イギリスのメアリー・ハニーボール欧州議会議員は、「ミームは全く問題ない。この指令にミームやマッシュアップ(複数のコンテンツを組み合わせたもの)を止める意図はない」と話した。

「悲観的な意見が広がっているだけだと思う。インターネット上で正しく振る舞っている人は、何一つ心配しなくていい」

「大きな衝撃」

イギリスの楽曲著作権管理会社「PRS for Music」のロバート・アシュクロフト最高経営責任者(CEO)は、この指令はアーティストや消費者にとって「大きな前進」だと語った。

「これによって、一般人が動画や音楽をYouTubeなどのサイトにアップロードする際に、著作権について責任を負わなくて良くなる。その責任はプラットフォーム側に移されるのだから」

一方、無料でのコンテンツ共有を推奨している非営利団体(NPO)「Open Knowledge International(OKI)」は、新指令はインターネットにとって「大きな衝撃」だと述べた。

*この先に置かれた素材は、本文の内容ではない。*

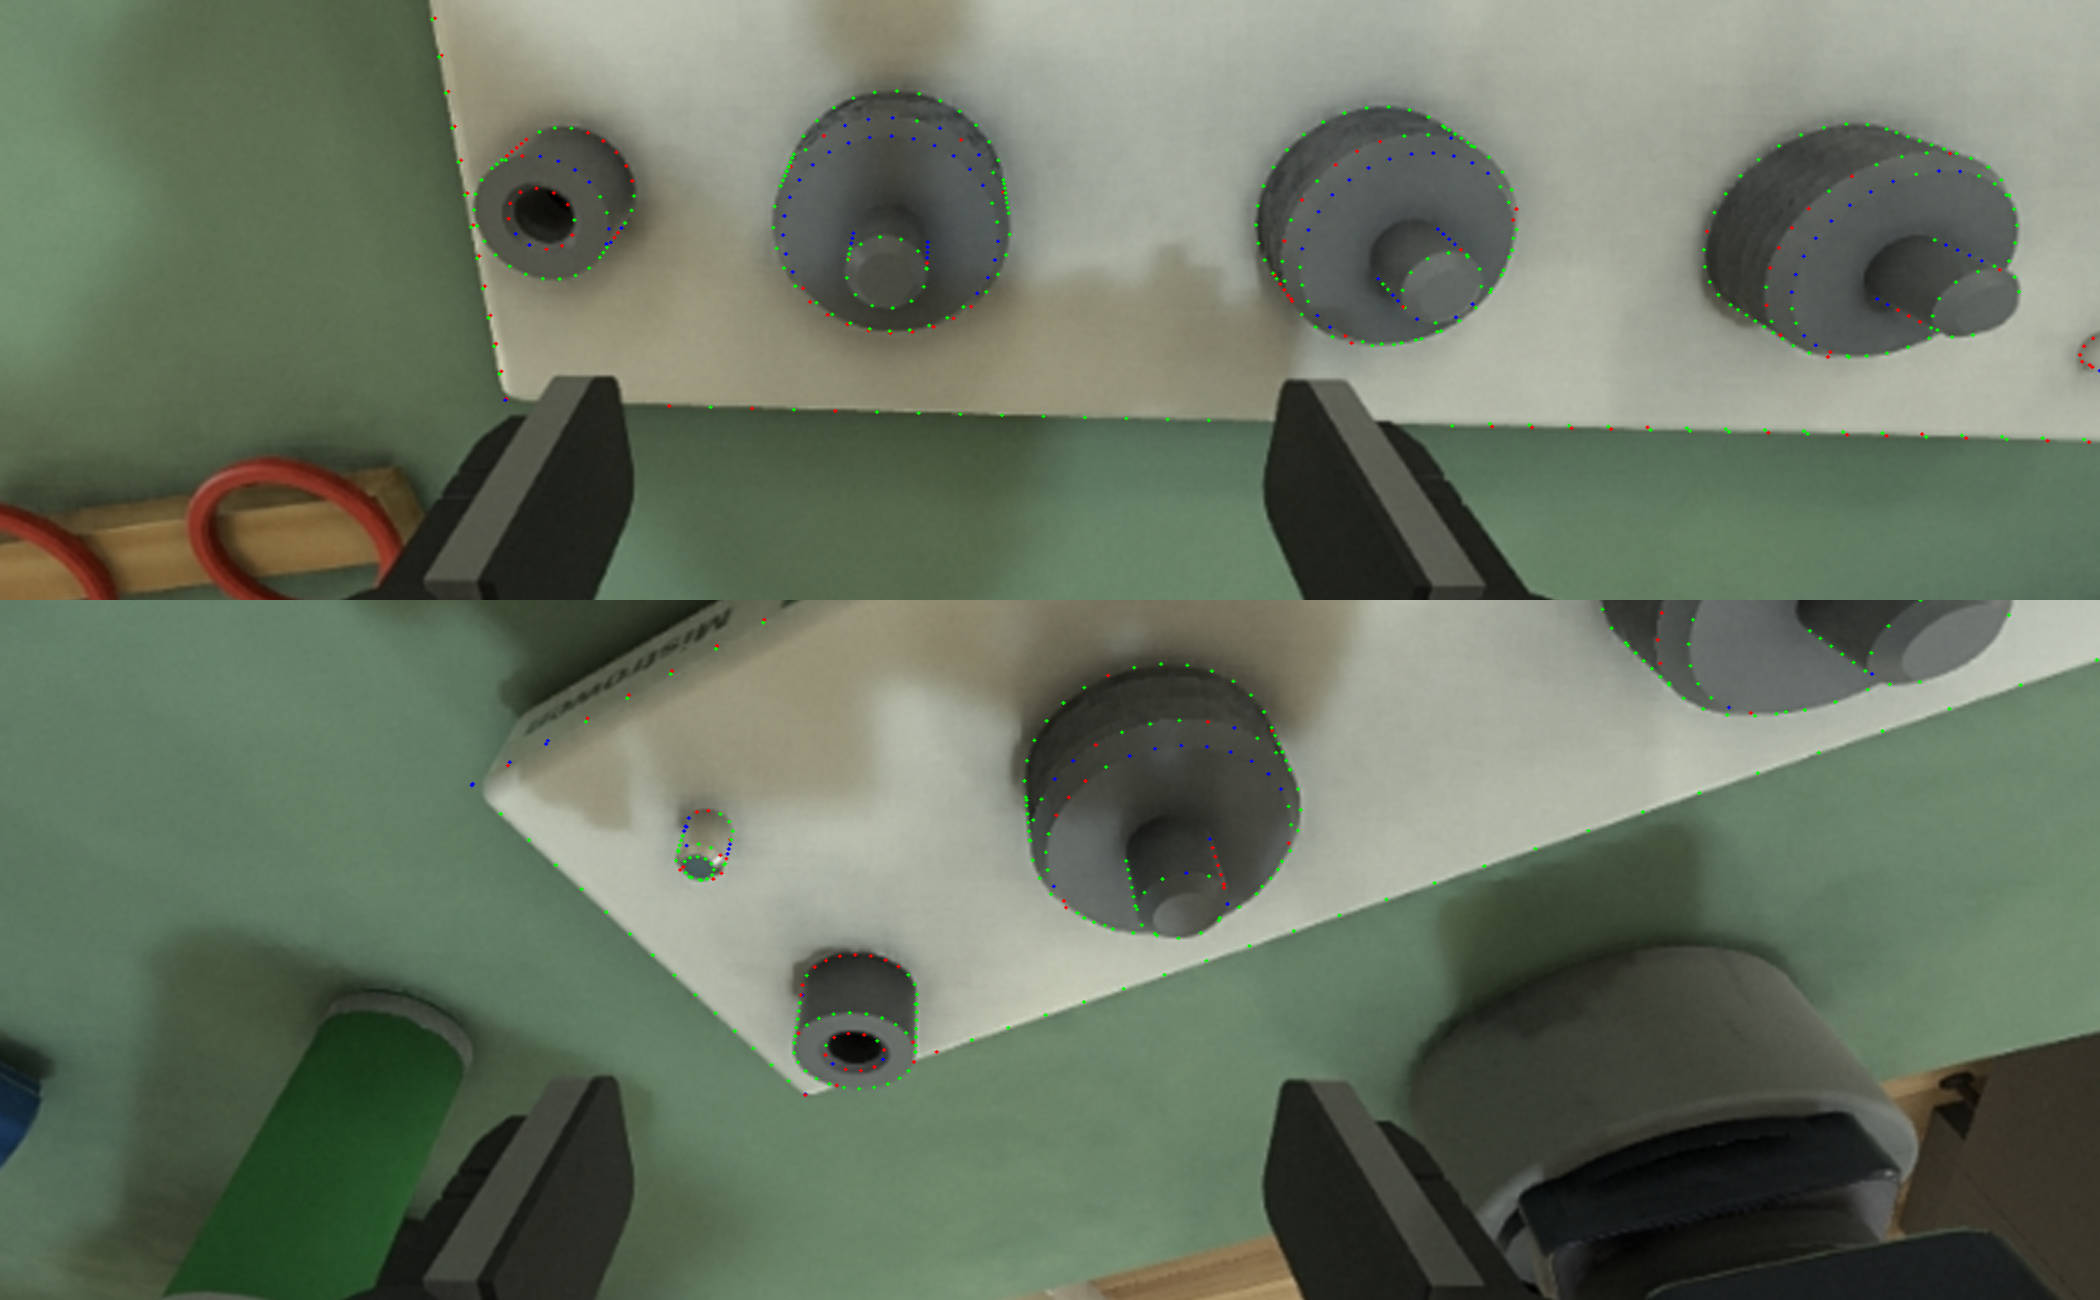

OKIを取りまとめているキャサリン・スティラー氏は、「デジタルの発展を利用して知識がより多くの人に力を与えるようなより開かれた世界を作るべき時に、私たちは閉じられた社会を作ってしまうリスクにさらされた」と警告している。

グーグルは、修正が施された現在の指令は改善されているとしてものの、なお「法的な不透明感がある」と指摘した。

グーグルは声明で、「詳細こそ重要だ。EU加盟国がこの新しいルールを適用する方向に向かう中、我々は政治家やパブリッシャー、アーティスト、著作権保持者と協力していきたい」としている。

英大手法律事務所リンクレイターズのキャシー・ベリー弁護士は、第13条が適用方法についてさらに詳細な情報が必要だと話す。

「第13条の目的は崇高なものかもしれないが、現在の形では単なる理想としてしか機能しない。具体的にどのようなプロバイダーが影響されるのか、法令順守にはどのような手段が必要なのか、そのガイダンスがほとんどない」

欧州議会のアクセル・フォス報告者は、この指令は市民の生計を守るものだと説明している。

「この指令は、少数の企業が何千人ものアーティストやジャーナリストの労働に依存しながら正当な報酬を払わず、企業だけが大きな利益を上げている状況を、是正するための重要な一歩だ」

「これによってインターネットを、力を持った少数だけでなく全員のためになる場所にして、未来に備えられるようになる」と、フォス氏は強調した。